Sanchita Karmakar scite author profile

Insights into developing innovative routes for the stabilization of photogenerated charge-separated states by suppressing charge recombination in photocatalysts is a topic of immense importance. Herein, we report the synthesis of a metal−organic framework (MOF)-based composite where CdS nanoparticles (NPs) are confined inside the nanosized pores of Zr 4+ -based MOF-808, namely, CdS@MOF-808. Anchoring L-cysteine into the nanospace of MOF-808 via postsynthetic ligand exchange allows the capture of Cd 2+ ions from their aqueous solution, which are further utilized for in situ growth of CdS NPs inside the nanosized MOF pores.

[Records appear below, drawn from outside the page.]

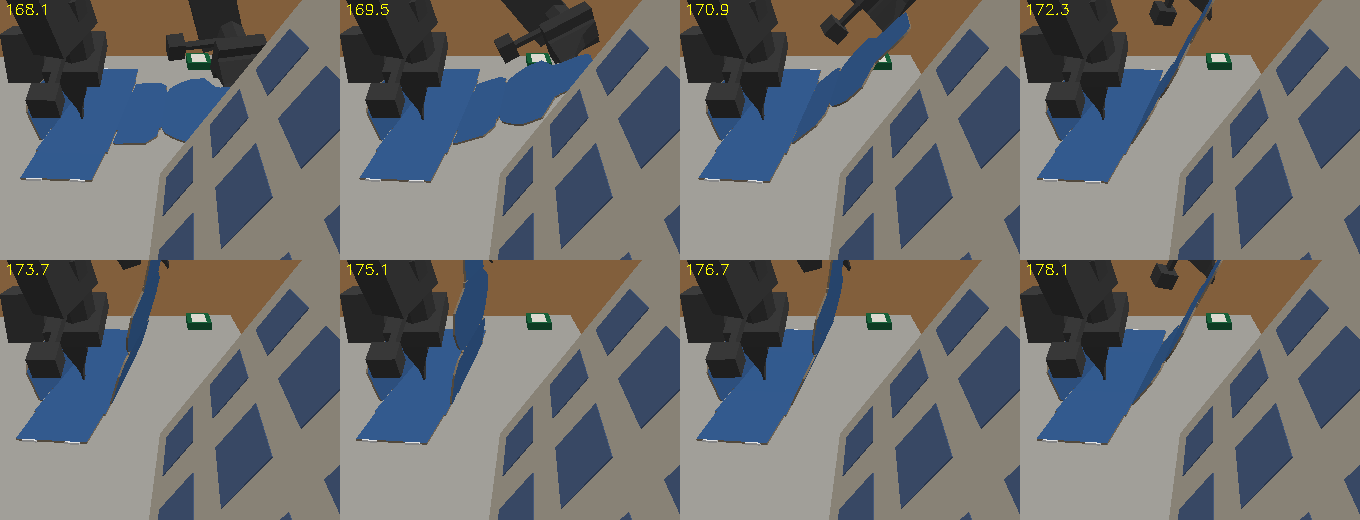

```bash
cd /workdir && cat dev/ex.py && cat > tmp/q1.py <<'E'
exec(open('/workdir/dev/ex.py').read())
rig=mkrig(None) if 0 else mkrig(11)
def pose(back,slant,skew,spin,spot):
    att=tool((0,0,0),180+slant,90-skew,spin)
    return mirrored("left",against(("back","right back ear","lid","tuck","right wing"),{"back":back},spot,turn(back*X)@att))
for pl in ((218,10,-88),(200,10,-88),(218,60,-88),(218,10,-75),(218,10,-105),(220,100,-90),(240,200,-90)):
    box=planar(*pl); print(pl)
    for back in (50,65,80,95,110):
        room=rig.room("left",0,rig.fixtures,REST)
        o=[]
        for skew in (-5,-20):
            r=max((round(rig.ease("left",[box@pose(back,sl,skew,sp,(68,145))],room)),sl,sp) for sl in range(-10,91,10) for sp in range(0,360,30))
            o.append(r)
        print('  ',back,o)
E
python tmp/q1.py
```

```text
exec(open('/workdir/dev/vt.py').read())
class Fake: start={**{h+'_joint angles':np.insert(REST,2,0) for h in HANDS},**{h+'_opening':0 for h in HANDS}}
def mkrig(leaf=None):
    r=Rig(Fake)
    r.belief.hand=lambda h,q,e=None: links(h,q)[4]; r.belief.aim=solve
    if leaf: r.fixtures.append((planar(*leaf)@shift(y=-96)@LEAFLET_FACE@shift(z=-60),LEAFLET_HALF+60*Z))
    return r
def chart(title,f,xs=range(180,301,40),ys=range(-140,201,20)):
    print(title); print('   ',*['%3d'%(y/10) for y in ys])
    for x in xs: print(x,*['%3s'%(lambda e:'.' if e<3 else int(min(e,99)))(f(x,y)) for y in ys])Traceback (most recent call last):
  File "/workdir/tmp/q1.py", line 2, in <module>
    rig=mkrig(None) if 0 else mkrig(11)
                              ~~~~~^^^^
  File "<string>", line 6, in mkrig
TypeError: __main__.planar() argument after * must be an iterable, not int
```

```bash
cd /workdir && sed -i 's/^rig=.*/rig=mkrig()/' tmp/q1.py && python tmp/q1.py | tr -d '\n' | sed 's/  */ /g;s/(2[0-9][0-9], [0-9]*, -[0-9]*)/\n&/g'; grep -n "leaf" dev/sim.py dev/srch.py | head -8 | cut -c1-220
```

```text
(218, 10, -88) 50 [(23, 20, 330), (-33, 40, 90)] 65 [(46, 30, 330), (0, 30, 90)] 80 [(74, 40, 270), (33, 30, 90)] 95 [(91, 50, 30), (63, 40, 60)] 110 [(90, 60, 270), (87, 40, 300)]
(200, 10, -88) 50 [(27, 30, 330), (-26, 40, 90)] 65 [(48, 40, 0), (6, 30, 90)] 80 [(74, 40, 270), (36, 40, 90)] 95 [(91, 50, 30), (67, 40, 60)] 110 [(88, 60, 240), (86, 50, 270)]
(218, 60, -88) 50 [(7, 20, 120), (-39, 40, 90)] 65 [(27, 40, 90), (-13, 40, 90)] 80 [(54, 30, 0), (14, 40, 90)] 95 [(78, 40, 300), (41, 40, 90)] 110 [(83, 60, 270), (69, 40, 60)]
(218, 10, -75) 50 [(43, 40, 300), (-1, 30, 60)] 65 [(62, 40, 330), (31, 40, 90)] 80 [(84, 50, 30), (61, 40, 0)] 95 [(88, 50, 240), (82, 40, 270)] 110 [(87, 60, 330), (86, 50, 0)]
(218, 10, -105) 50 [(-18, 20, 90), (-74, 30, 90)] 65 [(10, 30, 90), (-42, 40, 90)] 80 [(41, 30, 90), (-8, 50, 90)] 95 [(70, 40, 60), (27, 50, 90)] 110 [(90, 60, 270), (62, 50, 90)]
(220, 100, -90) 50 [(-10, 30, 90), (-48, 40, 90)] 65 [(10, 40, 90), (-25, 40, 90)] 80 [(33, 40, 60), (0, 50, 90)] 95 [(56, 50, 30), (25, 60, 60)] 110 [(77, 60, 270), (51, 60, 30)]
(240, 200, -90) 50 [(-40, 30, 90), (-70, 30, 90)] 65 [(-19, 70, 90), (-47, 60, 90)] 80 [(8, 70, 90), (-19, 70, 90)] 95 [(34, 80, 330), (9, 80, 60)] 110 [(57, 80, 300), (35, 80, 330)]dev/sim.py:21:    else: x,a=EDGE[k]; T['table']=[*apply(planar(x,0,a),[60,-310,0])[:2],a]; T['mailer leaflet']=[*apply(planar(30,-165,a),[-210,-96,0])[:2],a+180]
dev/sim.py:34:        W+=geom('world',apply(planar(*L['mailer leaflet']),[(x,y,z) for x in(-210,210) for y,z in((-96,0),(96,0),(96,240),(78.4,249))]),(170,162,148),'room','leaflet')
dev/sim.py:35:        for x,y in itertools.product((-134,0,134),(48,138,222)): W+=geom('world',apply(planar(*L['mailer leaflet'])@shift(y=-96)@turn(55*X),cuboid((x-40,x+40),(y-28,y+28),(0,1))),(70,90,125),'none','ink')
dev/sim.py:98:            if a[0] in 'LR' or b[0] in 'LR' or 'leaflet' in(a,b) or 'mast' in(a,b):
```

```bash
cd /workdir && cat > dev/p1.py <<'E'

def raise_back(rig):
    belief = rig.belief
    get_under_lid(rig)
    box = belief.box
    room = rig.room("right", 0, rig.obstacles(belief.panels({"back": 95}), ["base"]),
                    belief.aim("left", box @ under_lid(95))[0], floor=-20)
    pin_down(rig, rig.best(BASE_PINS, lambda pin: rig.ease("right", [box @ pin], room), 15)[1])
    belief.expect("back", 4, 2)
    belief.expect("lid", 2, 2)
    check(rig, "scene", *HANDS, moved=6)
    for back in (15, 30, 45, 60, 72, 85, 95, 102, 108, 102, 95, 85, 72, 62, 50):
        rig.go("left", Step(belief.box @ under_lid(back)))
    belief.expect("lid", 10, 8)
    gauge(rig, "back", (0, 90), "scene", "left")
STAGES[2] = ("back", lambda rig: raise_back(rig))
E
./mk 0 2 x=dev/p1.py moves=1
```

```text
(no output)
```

The formation of CdS@MOF-808 opens up a possibility for visible-light photocatalysis as CdS NPs (1−2 nm) are a well-studied semiconductor system with a band gap of ∼2.6 eV. The confinement of the CdS NPs inside the MOF pores, close to the Zr 4+ cluster, opens up a shorter electron transfer route from CdS to the catalytic Zr 4+ cluster and shows a high rate of H 2 evolution (10.41 mmol g −1 h −1 ) from water with a loading of 3.56 wt % CdS. In contrast, a similar composite in which CdS NPs are stabilized on the external surface of MOF-808 reveals poor activity (0.15 mmol g −1 h −1 ). CdS NPs stabilized on the MOF-808 surface show slower and inefficient electron transfer kinetics compared to CdS stabilized inside the nanospace of the MOF, as realized by the transient absorption measurements. Therefore, this work unveils the critical role of stabilizing the photosensitizer NPs in close proximity of the catalytic sites in MOF systems towards developing highly efficient H 2 evolution photocatalysts.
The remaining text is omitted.